My life is but a weaving between the Lord and me!

A Sinner’s Confession

social_media_truth“I am a sinner, and I have cheated in (almost) every relationship I have been in.”

“Can one go upon hot coals and his/her feet not be burned? (29) So he/she who cohabits with his/her neighbor’s wife/husband [will be tortured with evil consequences and just retribution]; he/she who touches her/him shall not be innocent or go unpunished.” 

~Proverbs 6:28-29 *author added emphasis on gender

So..why am I confessing this? Well, I woke up at 0400, and for the last 2 hours and 36 minutes have fought to go back to sleep. But, the Holy Spirit was nudging me, and I finally gave in. I know this confession will likely lead to a flood of comments, but I have faith that God will use this post for good.

Cheating, IMO, is a symptom of a much larger problem. My inability to stay faithful to the commitment of the relationship(s) I was in was NOT about them-it was about me. The TRUTH of the matter is that before I became a Christian, ( I mean a “Walk the Walk” not just a “Talk the Talk” kind), I had little to no self respect or self love. If I could not respect/love myself, how could I respect/love someone else? How could I show someone I cared about something I did not feel for myself?

Like many people who cheat, I tried to convince myself what I was doing was okay. I used the “He doesn’t respect/love/cherish/etc”..excuse. I would start an argument to justify my position. I would find any fault, no matter how small, and blow it way out of proportion, to justify my wanderings. It made looking in the mirror each morning something I dreaded.
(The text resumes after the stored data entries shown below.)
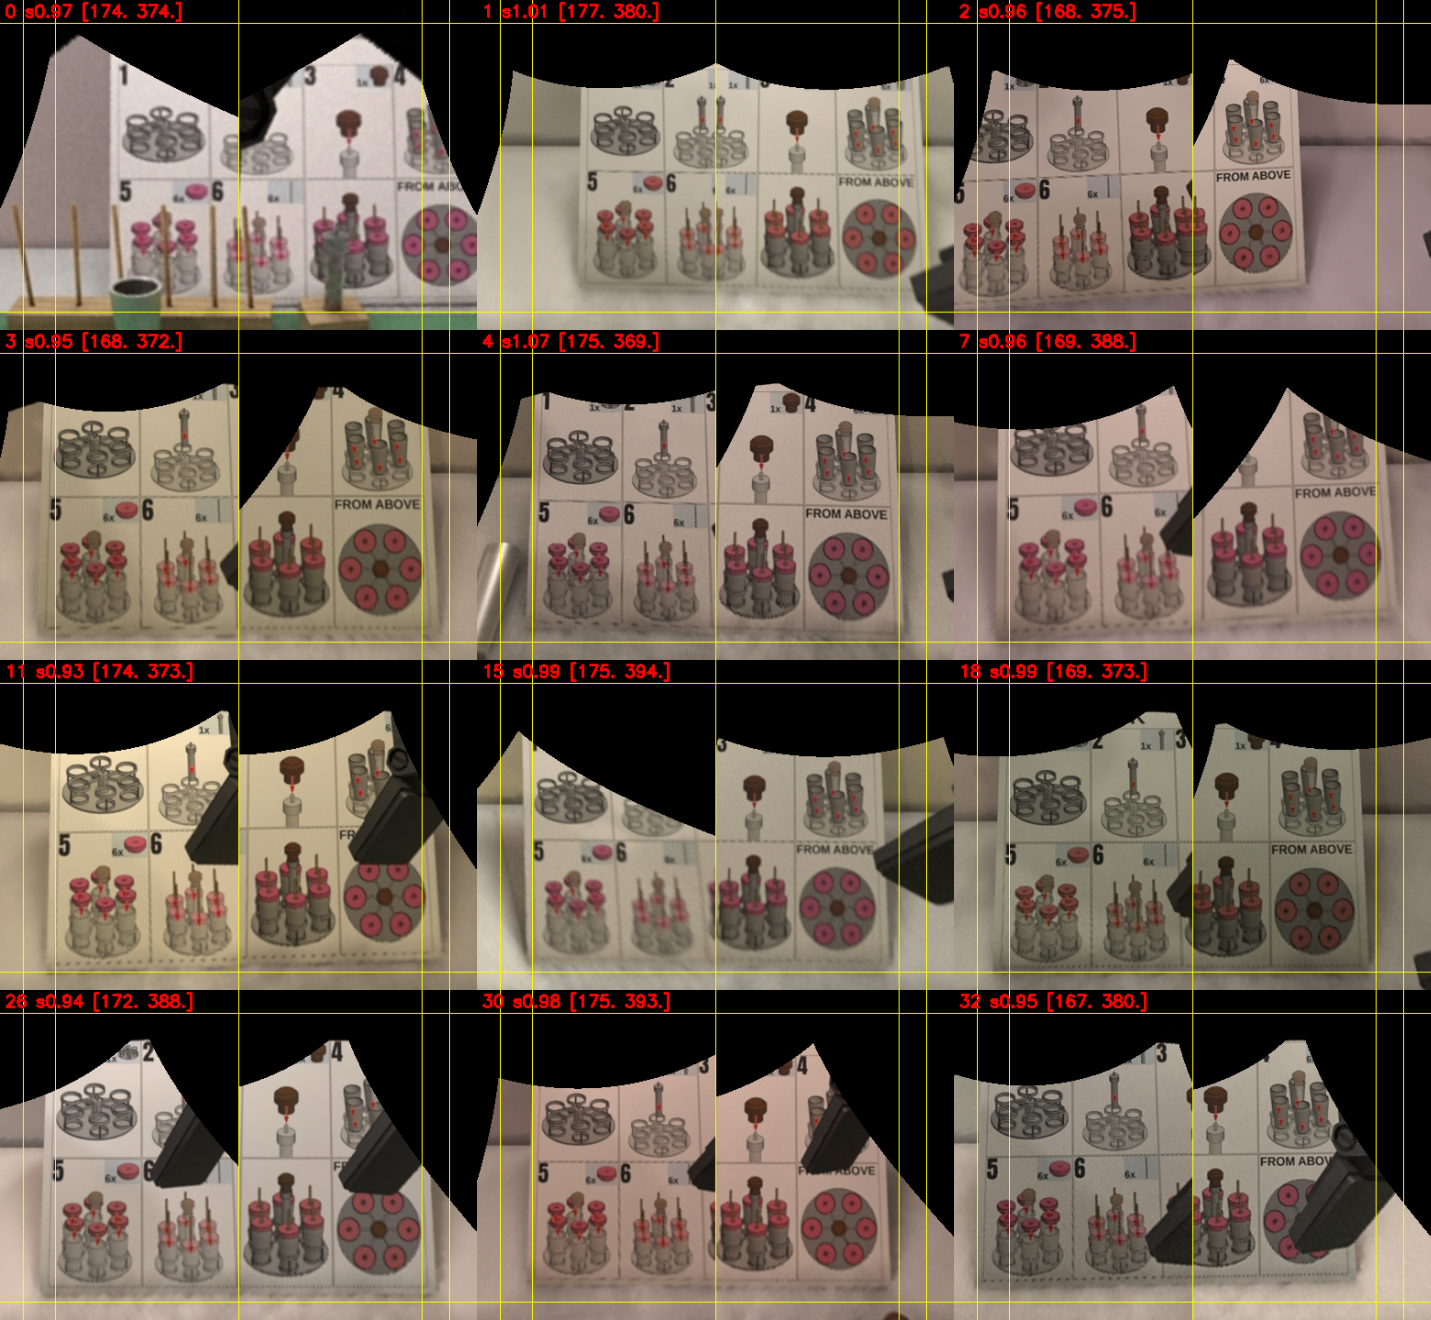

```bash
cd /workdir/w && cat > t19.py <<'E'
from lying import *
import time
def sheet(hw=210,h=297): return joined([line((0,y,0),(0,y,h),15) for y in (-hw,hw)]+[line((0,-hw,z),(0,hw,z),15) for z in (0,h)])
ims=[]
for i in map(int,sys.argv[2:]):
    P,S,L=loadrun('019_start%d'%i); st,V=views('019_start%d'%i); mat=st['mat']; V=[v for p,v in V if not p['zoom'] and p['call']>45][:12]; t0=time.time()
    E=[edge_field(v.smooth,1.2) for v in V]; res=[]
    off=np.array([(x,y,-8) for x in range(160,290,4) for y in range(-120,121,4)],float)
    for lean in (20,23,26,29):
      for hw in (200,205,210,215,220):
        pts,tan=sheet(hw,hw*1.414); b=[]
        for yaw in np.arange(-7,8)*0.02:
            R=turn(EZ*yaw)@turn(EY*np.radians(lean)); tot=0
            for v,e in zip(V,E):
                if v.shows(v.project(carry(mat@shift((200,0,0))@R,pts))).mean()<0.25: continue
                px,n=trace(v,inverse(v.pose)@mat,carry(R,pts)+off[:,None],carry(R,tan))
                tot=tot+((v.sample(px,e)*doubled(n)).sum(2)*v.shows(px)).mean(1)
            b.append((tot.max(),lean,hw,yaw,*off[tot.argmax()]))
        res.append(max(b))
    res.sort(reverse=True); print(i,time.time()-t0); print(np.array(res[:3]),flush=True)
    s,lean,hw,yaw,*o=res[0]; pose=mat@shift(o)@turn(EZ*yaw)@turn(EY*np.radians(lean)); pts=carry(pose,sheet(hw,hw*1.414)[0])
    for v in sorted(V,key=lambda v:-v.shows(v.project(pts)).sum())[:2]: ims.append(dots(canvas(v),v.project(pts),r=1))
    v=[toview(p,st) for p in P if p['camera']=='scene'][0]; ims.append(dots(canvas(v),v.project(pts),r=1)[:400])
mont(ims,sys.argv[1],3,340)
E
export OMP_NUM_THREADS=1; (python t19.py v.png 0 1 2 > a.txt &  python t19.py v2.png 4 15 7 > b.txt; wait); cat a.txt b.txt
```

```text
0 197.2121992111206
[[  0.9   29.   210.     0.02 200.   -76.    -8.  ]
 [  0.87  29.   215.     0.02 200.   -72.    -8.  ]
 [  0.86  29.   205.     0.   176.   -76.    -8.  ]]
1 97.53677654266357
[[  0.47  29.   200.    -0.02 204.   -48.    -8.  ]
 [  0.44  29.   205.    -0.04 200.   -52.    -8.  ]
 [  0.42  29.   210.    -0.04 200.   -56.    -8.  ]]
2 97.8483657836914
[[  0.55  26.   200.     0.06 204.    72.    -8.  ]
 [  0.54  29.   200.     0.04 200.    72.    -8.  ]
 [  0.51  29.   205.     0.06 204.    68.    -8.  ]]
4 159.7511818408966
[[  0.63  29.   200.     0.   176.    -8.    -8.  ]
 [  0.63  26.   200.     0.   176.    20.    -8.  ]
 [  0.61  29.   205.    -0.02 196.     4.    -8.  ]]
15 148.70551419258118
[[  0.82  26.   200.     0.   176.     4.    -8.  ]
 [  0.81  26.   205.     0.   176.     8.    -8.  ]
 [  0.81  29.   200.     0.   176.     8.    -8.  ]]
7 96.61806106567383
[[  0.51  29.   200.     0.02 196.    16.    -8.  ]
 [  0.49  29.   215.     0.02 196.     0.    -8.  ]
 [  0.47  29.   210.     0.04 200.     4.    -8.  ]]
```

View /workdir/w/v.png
I couldn’t look myself in the eyes. I felt shame, because deep down, I knew I was a really bad/terrible/unsavory/despicable/person.

Then I received Christ, and He loved me. ME!! He accepted me as I was and loved me.

He FORGAVE me!

That changed my heart.

Some people say “Once a cheater, always a cheater.” or “A leopard can’t change it’s spots.”

Really?

Try telling GOD that! 

In 1 Samuel, chapter 10, God gave Saul a new heart. Yep! If He can do it for Saul, who is to say He didn’t do it for me?

In the 2 relationships since I have been a believer/follower/servant, I did not cheat. Why? Because I am a new person in Christ. He loves me, I love me. Yes, I am still a sinner, but THAT sin..THAT sin..no more.  First, I have too much respect for myself to cheat. Second, I have to much respect for the man I was with to cheat. Why? I respect the commitment I had made to him. (Yes, same man, 2 different times!!) I loved him, and in many ways, still do.

The LORD helped me love myself, and forgive myself too.

Wow. It was like a huge weight was lifted from my shoulders. Carrying around “shame” is exhausting.

I am rid of it. I can look myself in the mirror now without the fear of shame.

If I am asked in a (hopeful) future relationship, if I have ever cheated, I will be honest and say “Yes.” I am hoping the man the Lord brings me will understand that I have faced my fears, faced my faults, taken responsibility and changed.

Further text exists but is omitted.